O linha do limite do humor no Brasil é muito apertada. E patética. A esperança dessa linha ser alargada está na ousadia dessa nova geração de humoristas. Mas não sei se vai rolar. Eu abro revistas e vejo amigos comediantes confortaveis dentro desse limite. Eles não estão fazendo piadas com o mundo das celebridades. Ao contrário. Vejo muito deles se divertindo nesse mundo, pedindo um alvará pra ser aceito e reconhecido como celebridade também. Sabe o aluno bagunceiro da sala que senta na última cadeira? Todos sabem que a qualquer momento pode ser alvo desse cara. Alguns acham graça e outros pensam "que droga que ele está na minha classe. Mas não tem jeito! Eu tenho que aguentar!". Esse é o lugar do comediante na classe artistica. A última carteira da classe. Mas o que vejo são colegas de humor disputando a primeira fileira!

Não rola comédia de opnião por aqui. Isso pode desagrar as pessoas! Então somos genéricos. Só falamos mal em público de político em geral ou do que já foi preso. Dificilmente de um estabelecido. Isso pode gerar críticas da oposição. Já vi comediante fazendo piada no twitter e jornalista atrás de click vendendo aquilo como "ofensa grave". Mas isso não é tão ruim. O ruim é ver o comediante por causa disso pedindo desculpas em público por ter falado o que esperam que ele fale: P-I-A-D-A. Já li entrevista de um comediante muito talentoso dizendo: "na escola eu era amigo dos nerds e dos bagunceiros". Ele não quer se comprometer nem com o seu passado, afinal ele é um bom rapaz! Agrada todo mundo. O problema é que comediante não é o bom rapaz! Pense num comediante realmente grande, que foi reconhecido mundialmente pelo seu trabalho.

Pensou?

Então. Ele não era o bom rapaz. Ele era o moleque sem educação que falava o que ninguém queria ouvir. Ele não é o seu herói. Ele é o seu anti-heroi.Se o senso de justiça do homem comum é agradar a todos, o do comediante é desagradar a todos igualmente. O comediante não é uma adorável companhia. Ele é um adorável Filho da puta! Isso é ser comediante de verdade!

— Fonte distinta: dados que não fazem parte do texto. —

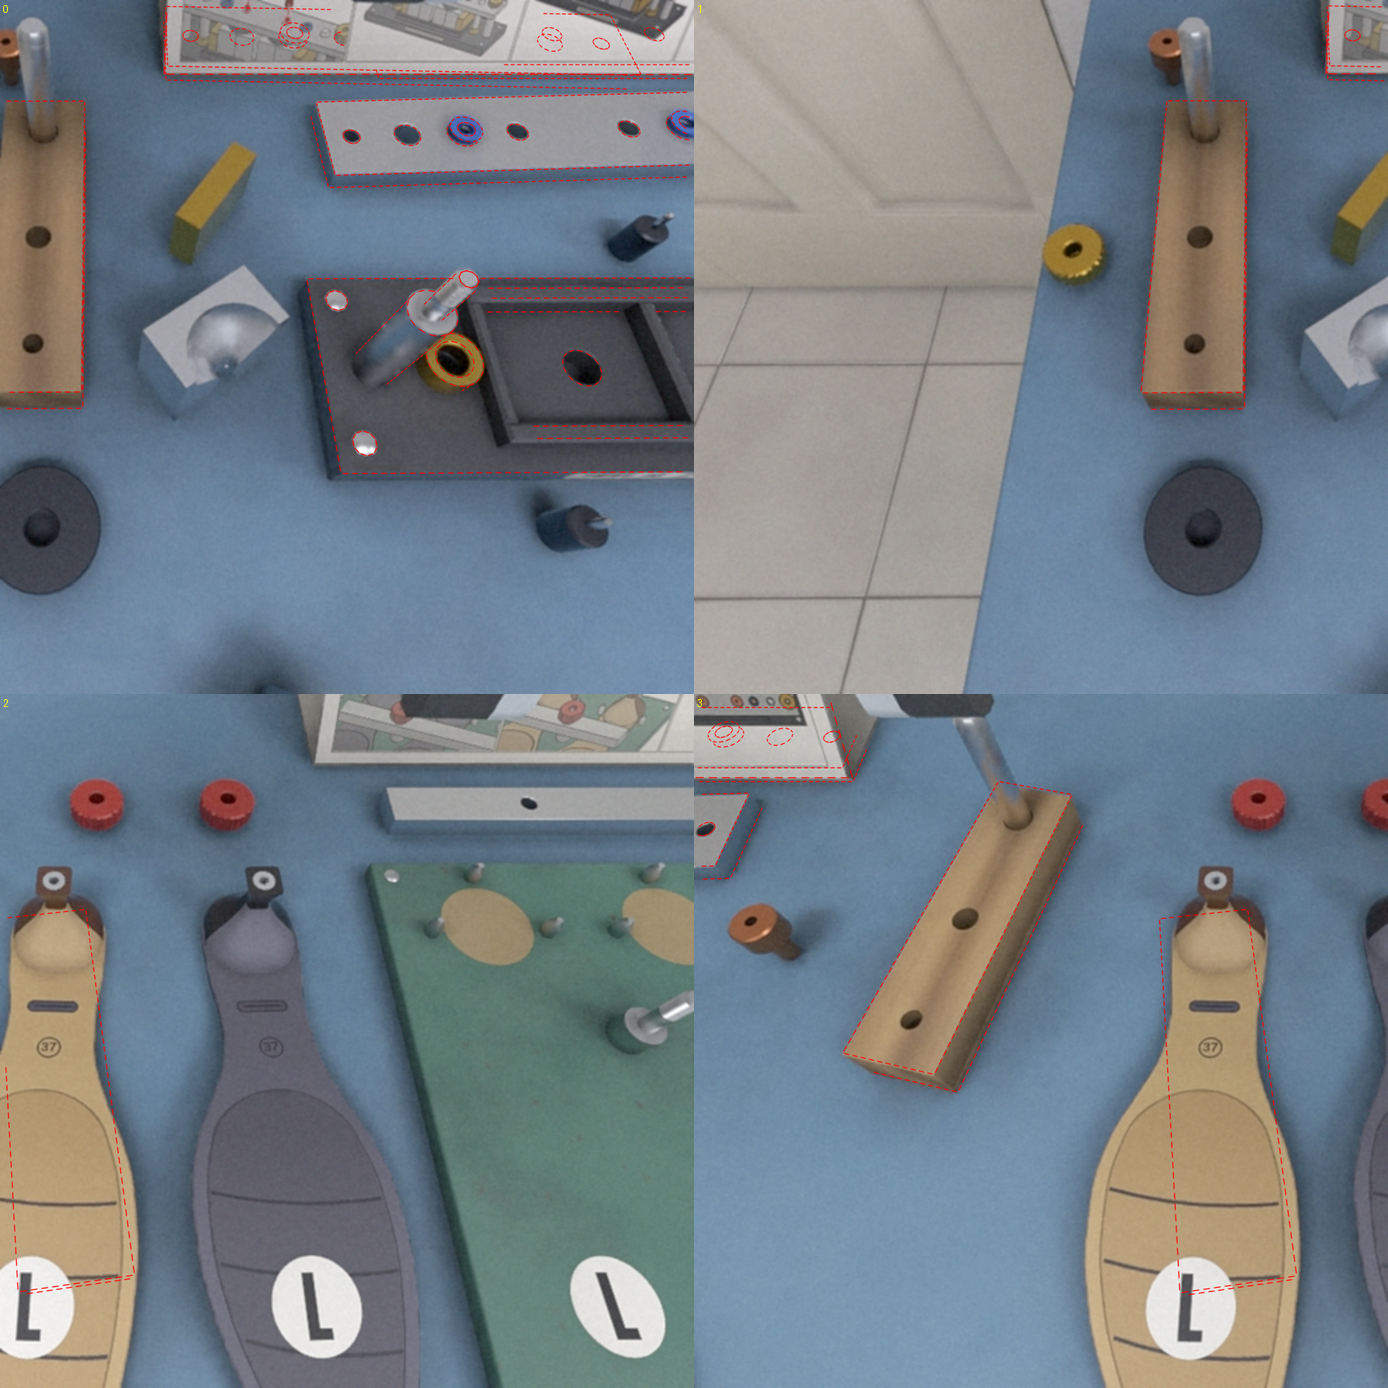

Mas aqui no Brasil não se admira comediante de verdade. Porque a verdade não é admirável. Nossa cultura nos ensina a lucrar com a mentira. Rir com a verdade é algo que não entra na cabeça de ninguém por aqui. A verdade é feita para ser maquiada por aqui. A verdade não diverte ninguém. Assusta. Fiquemos então com o imitador de Silvio Santos, o burro que fala palavras erradas, e o atrapalhado que dá cambolhotas circenses. Eles não incomodam ninguém

E o comediante que ousar brincar com a verdade vai cair no esquecimento, de boicote em boicote. E pensando bem é possível que eu esteja indo, em poucos anos, exatamente para lá, para o esquecimento. Mas eu te juro que eu vou contando piada.

Eu realmente gostaria que no Brasil os alvos de piadas não se considerassem tão frágeis, o público não fosse tão limitado e os comediantes não fossem tão covardes.